Image: Wikimeia Commons / Fma 12
Image: Wikimeia Commons / Fma 12

Sport and the Soviet Union: The projection of ideology

Whilst sports and the Soviet Union sounds like the newest edgy Warwick SU society, it is actually a pairing often underexplored. Throughout the Soviet Union, sport played a key role in society, a role that I hope to explore and explain. Whether the outcomes are gruesome, comedic or simply confusing, the history of sports in the USSR is certainly an interesting one.

The first event I’d like to explain in this anthology of chaos is the story of the Soviet ice hockey team, managed at the time by Vasily Stalin (yes, Stalin’s son). After a fatal plane crash, with nearly the entirety of the Moscow team involved, Vasily was stuck. A perpetual drunk, Stalin was forced to pursue an uncharacteristically elegant solution: each of the players lost in the air-disaster were simply replaced by players with the same surname. Vasily also demanded that the press refer to his roster only by their last name, while simultaneously banning the “replacement players” from scoring in the next match.

This astounding feat of deception and absurdity is certainly how many choose to sum up the Soviet Union. Fearing punishment from the state, a nepotistically-appointed hockey coach was forced to airbrush tragedy from history in order to please his superiors. However, in the case of Stalin’s ice hockey dilemma, the outcome did not refer to type. Joseph Stalin did not learn of the deaths of his Soviet hockey stars and Vasily’s rapidly-assembled roster won their next fixture. A gruesome example of the workings of Stalin’s Soviet Union.

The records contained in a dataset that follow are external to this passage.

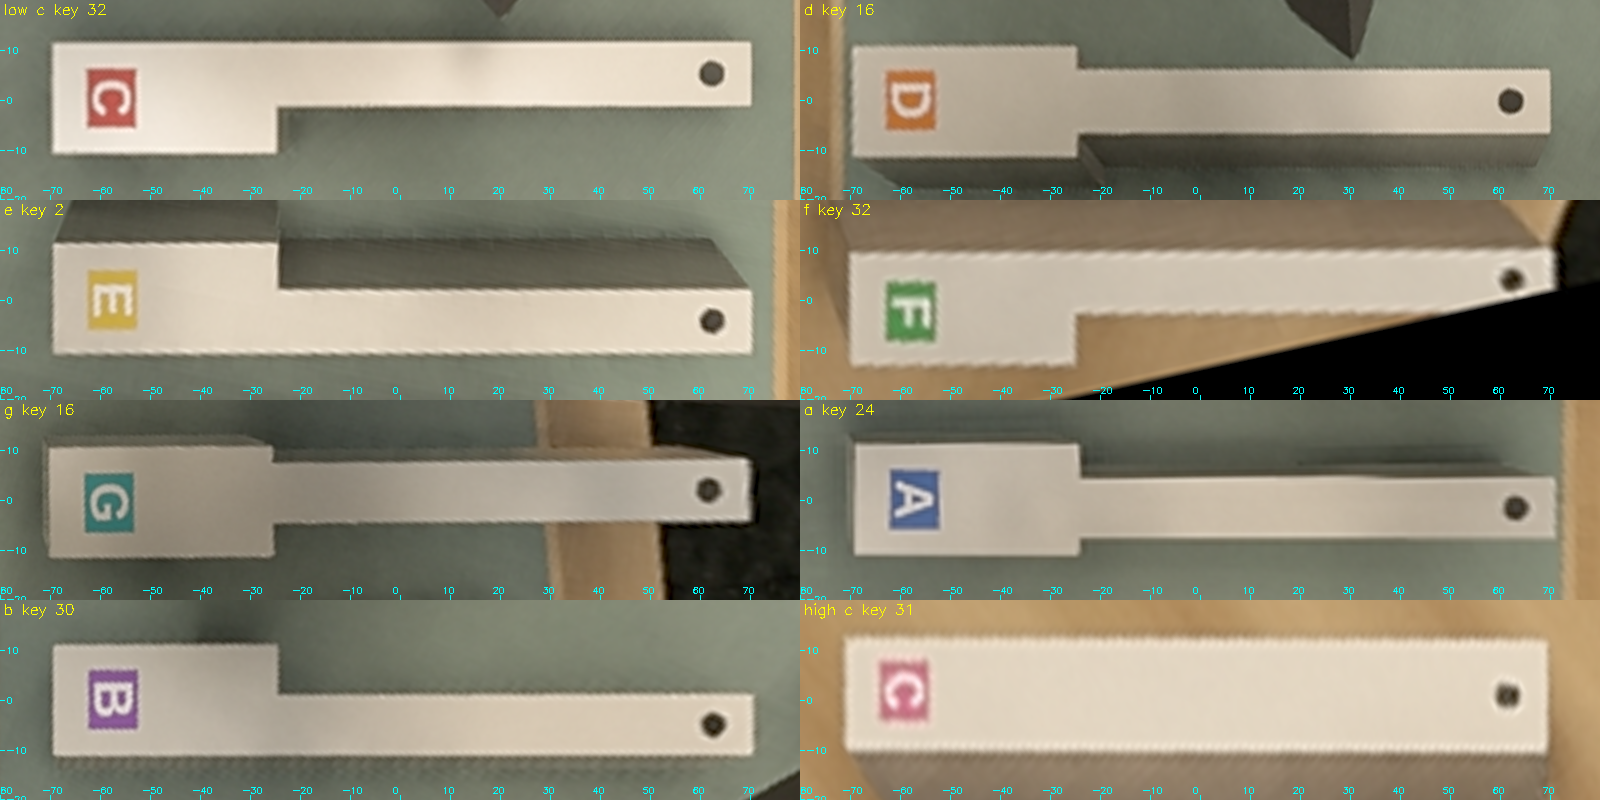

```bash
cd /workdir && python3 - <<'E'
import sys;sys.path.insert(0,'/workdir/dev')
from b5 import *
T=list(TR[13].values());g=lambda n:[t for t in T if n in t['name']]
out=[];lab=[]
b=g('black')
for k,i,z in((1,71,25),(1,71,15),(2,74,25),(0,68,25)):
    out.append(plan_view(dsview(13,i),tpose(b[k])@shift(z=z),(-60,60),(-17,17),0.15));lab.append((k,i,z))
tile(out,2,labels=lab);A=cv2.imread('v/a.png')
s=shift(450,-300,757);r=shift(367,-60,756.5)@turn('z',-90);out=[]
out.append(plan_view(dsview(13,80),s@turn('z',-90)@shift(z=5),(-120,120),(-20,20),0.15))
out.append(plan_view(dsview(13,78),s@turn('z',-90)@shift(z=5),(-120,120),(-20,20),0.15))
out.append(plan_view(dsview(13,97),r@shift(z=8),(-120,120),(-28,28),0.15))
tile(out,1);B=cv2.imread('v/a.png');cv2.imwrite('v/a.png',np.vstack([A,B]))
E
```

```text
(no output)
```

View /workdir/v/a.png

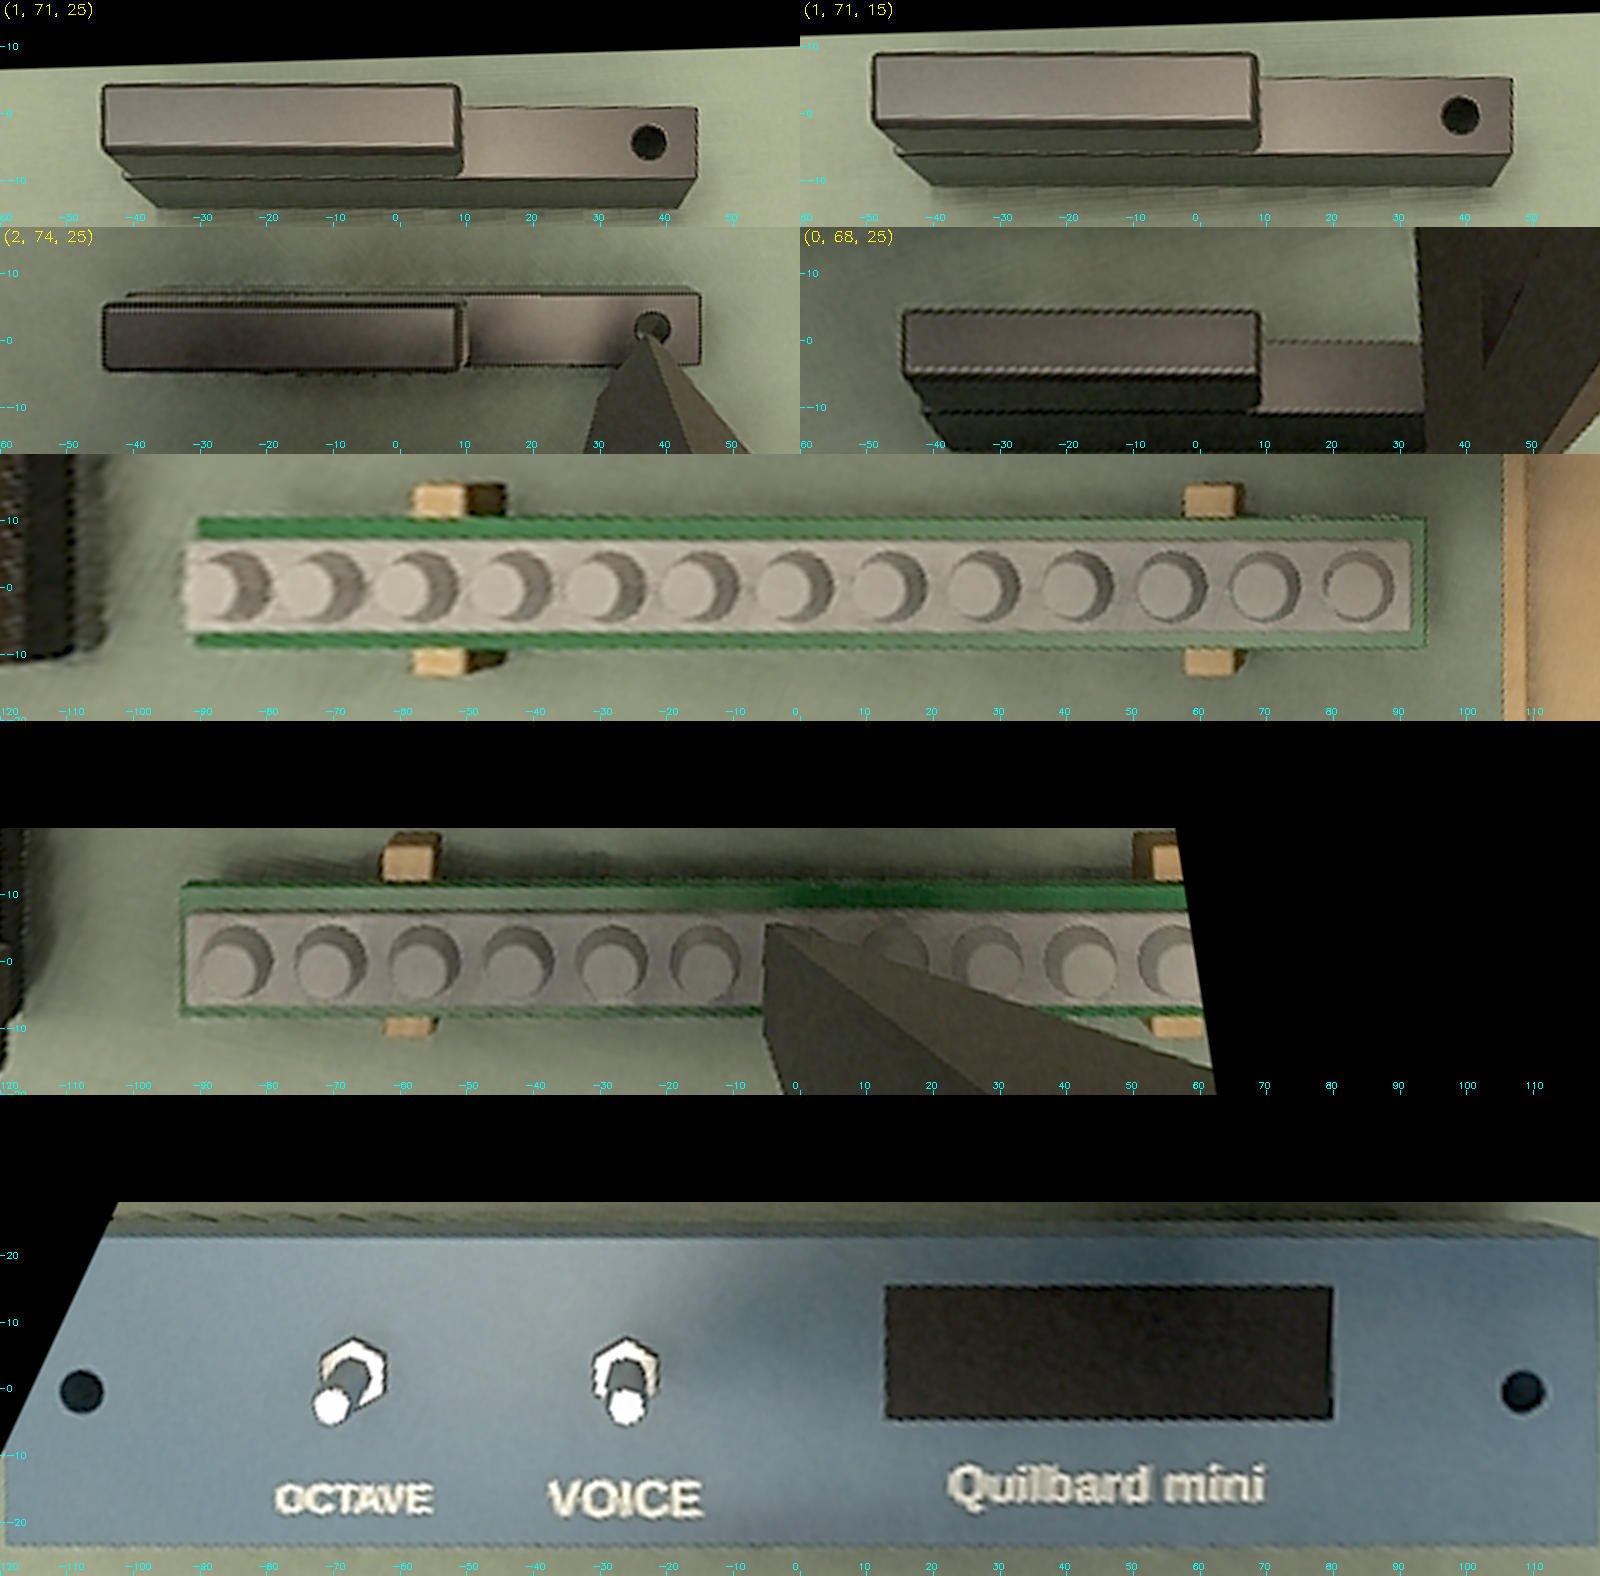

Dynamo Moscow: the public face of the secret police

Beyond hockey, football also played a key role in the USSR both domestically and internationally. Football, whilst already popular, was first widely promoted in the USSR in the 1920s by the government as a form of entertainment for workers. The establishment of the Soviet League followed a familiar pattern, each government department was invited to set-up a team: CSKA Moscow spawned from the army, Lokomotiv Moscow dedicated to railway workers, and Dynamo Moscow the public face of the secret police.

Soviet football was used as a means of promoting the communist project as internationally superior to Western alternatives. Soviet leaders believed that being successful in football on the international stage would not only embarrass the powers of Western Europe, but also promote the benefits of communism inside the USSR.

The Soviet government, however, was less sympathetic

Football, however, was not merely a tool used by the establishment to maintain control, it also became a tool of rebellion. Spartak Moscow was established in 1934, and quickly became the nation’s most popular club. Named in honour of Spartacus, the rebel slave-turned gladiator of Roman legend, Spartak Moscow was known as “the team of the people.” Alongside his three brothers, Nikolai Starostin quickly became the biggest name in Soviet Football. The Soviet government, however, was less sympathetic to Starostin’s rebel cause; so, the Starostin brothers were arrested and sent to Siberia in 1941. Fortunately for Nikolai, the prison guards were die-hard Spartak supporters, and thus he was shielded from the maltreatment usually experienced within prison walls. His brothers were less fortunate, and were forced to complete their full sentences.

Sport is a universal phenomenon that often plays a far greater role in history than we may otherwise have realised. To this day, sport continues to be used as an ingredient in nationalist projects of all stripes. The case of the USSR is perhaps the most extreme example of the fusion of sport with ideology, and it proves the power of athleticism in the fight for control.